Люди в летней ночи
Шрифт:
— Отнеси только дрова и растопи, быстрее сможем пойти в сауну, — сказал Куста.
Так их голоса поприветствовали друг друга. И обычные занятия субботнего вечера выполнялись с приятной легкостью отцом и дочерью, которых сближало взаимное теплое чувство. Глубокое ощущение счастья очистилось в течение этого лета от деталей и взглядов — несущественных или же таких, которые даже были помехой.
Лишь после сауны, когда Куста, сидя в исподнем у окна, расчесывал свои еще густые волосы, а Силья, словно белое видение, тихонько хлопотала в кухне у плиты, лишь тогда заговорили о делах. Отец расспрашивал, оглядываясь через плечо, насчет дома, где квартировала Силья, о котором сам он мало что знал. Когда при этом выяснились какие-то подробности, не очень-то ему понравившиеся, он не стал толковать об этом дочери, а продолжал расспрашивать и вставлял замечания таким манером, словно показывая этим разговором, что их мнения обо всем совпадают. Вот так сидел старый хозяин хутора, дочь могла видеть его крупный, породистый профиль на фоне окна сейчас так же, как когда-то
Тихонько, опасаясь, как бы не скрипнула дверь, Силья выскользнула во двор, в еще по-весеннему густые сумерки. Гроздья цветов черемухи на дальнем берегу озера и по ту сторону водной глади, у дороги, казалось, висели в этих сумерках. Голоса пичуг вблизи жилищ постепенно умолкали, но можно было расслышать, как в отдалении, в большом лесу подавали голоса птицы покрупнее, которые затяжными, долгими трелями истолковывали по-своему глубинный смысл северной ночи в начале лета, ради которого они так радостно преодолели свой длинный путь. Уже свиты гнезда, и в них уже появились яйца… Описывая северную летнюю ночь, автор замечает тут, что он поддался чарам знакомых литературных приемов. Цветы в сумерках под бледным небосводом, приглушенная музыка природы, одинокая, глядящая куда-то вдаль девушка, которой, как замечает творец картины, он придает внутренние и внешние черты одного далекого человека…

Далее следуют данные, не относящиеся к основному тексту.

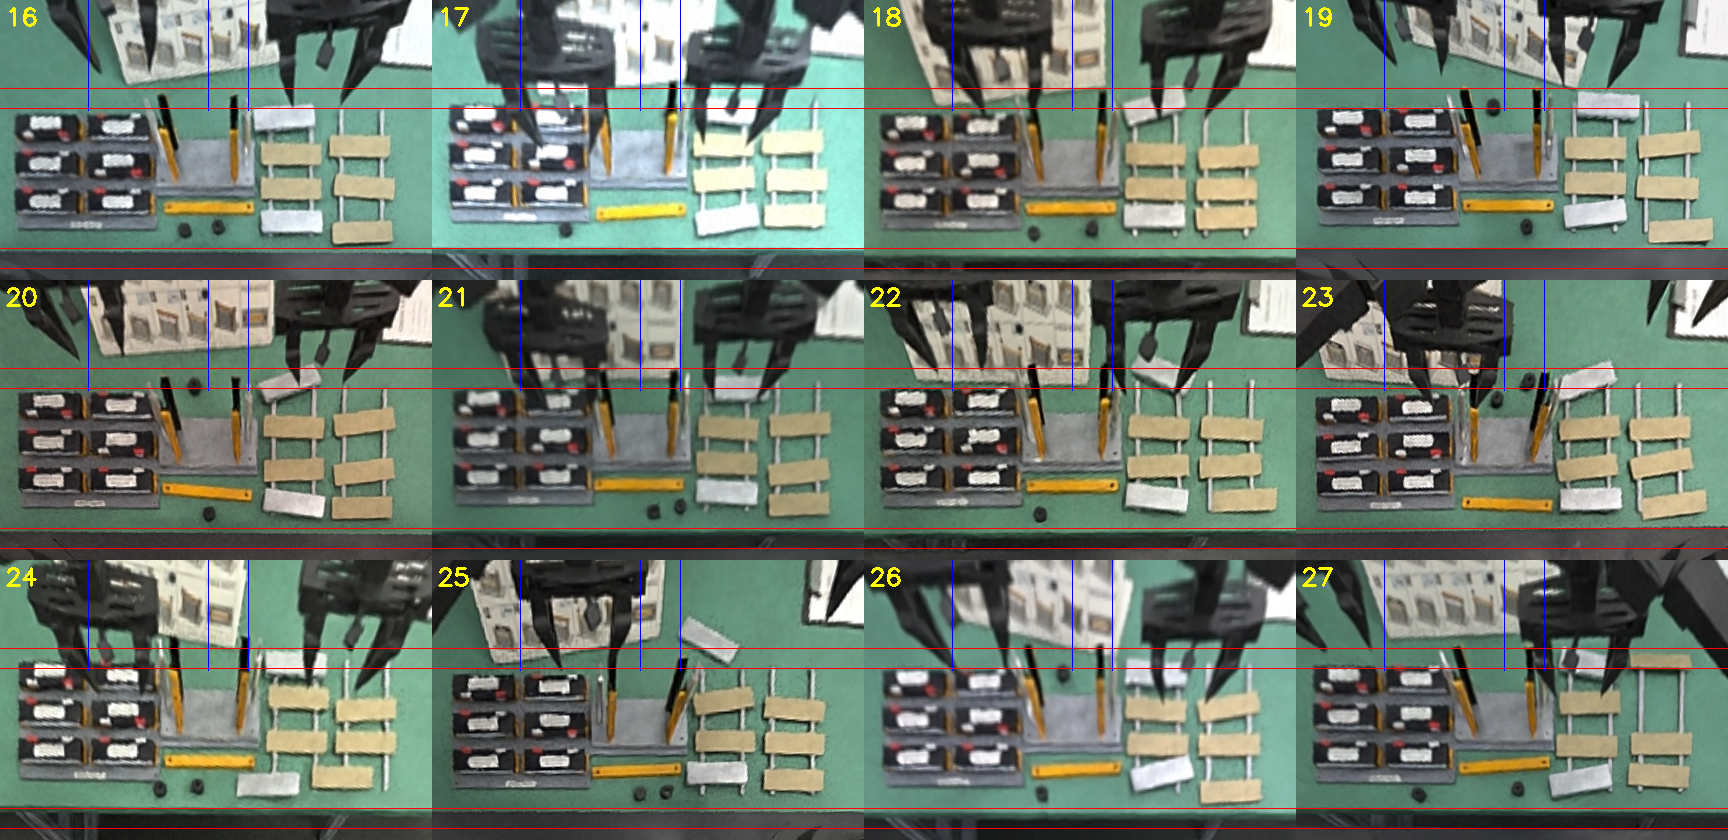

Силья Салмелус то стояла, то медленно ступала, прислушиваясь и воспринимая всем своим существом эту летнюю ночь.
Потихоньку она прошла в конец мыса, относящегося к их участку, к кустам на самом берегу и присела там на ствол вывороченной с корнем березы. Ее юная душа как бы расширилась и осмелела. Никто и ничто не явилось бы сюда беспокоить ее. Место это находилось в стороне от чьих бы то ни было путей. А в избе, на расстоянии крика отсюда, чутким сном спал отец.
Водная гладь с ее берегами и островами и их отражением простиралась перед нею, будто на какой-то картине; такие ей уже доводилось несколько раз видеть. Все то, что на берегу поднималось над водой, отражалось в ней, словно уходя вниз головой в глубь озера. Все то, что сейчас слышала, чувствовала Силья, как бы старательно внушало ее сознанию хрупкое добро, казалось, окружающая природа шепчет ей, мол, если ты еще о чем-то томишься, то всему сущему тут не остается ничего другого, как только лелеять твое томление. Она внимала обращенной к ней речи природы распахнув глаза, которые, подобно озеру, вбирали в себя всю открывшуюся перед ними картину. Ведь эта шестнадцатилетняя девушка была лишена многого, что могло бы у нее быть и что, она иной раз слыхала, вроде бы некогда было ее, но чего осознанно желать не могла. Вероятно, потому-то и немного увлажнились ее расширившиеся глаза и негромкий вздох вырвался из груди в эту летнюю субботнюю ночь, когда она пришла из конфирмационной школы домой навестить своего остававшегося в одиночестве отца. Да, отец, спящий сейчас там, в доме, действительно одинок… Эта мысль выявила и подоплеку ее грусти, она подумала, что как бы охраняет отца. Так девочка Силья словно бы заглянула в себя и обнаружила свое женское начало…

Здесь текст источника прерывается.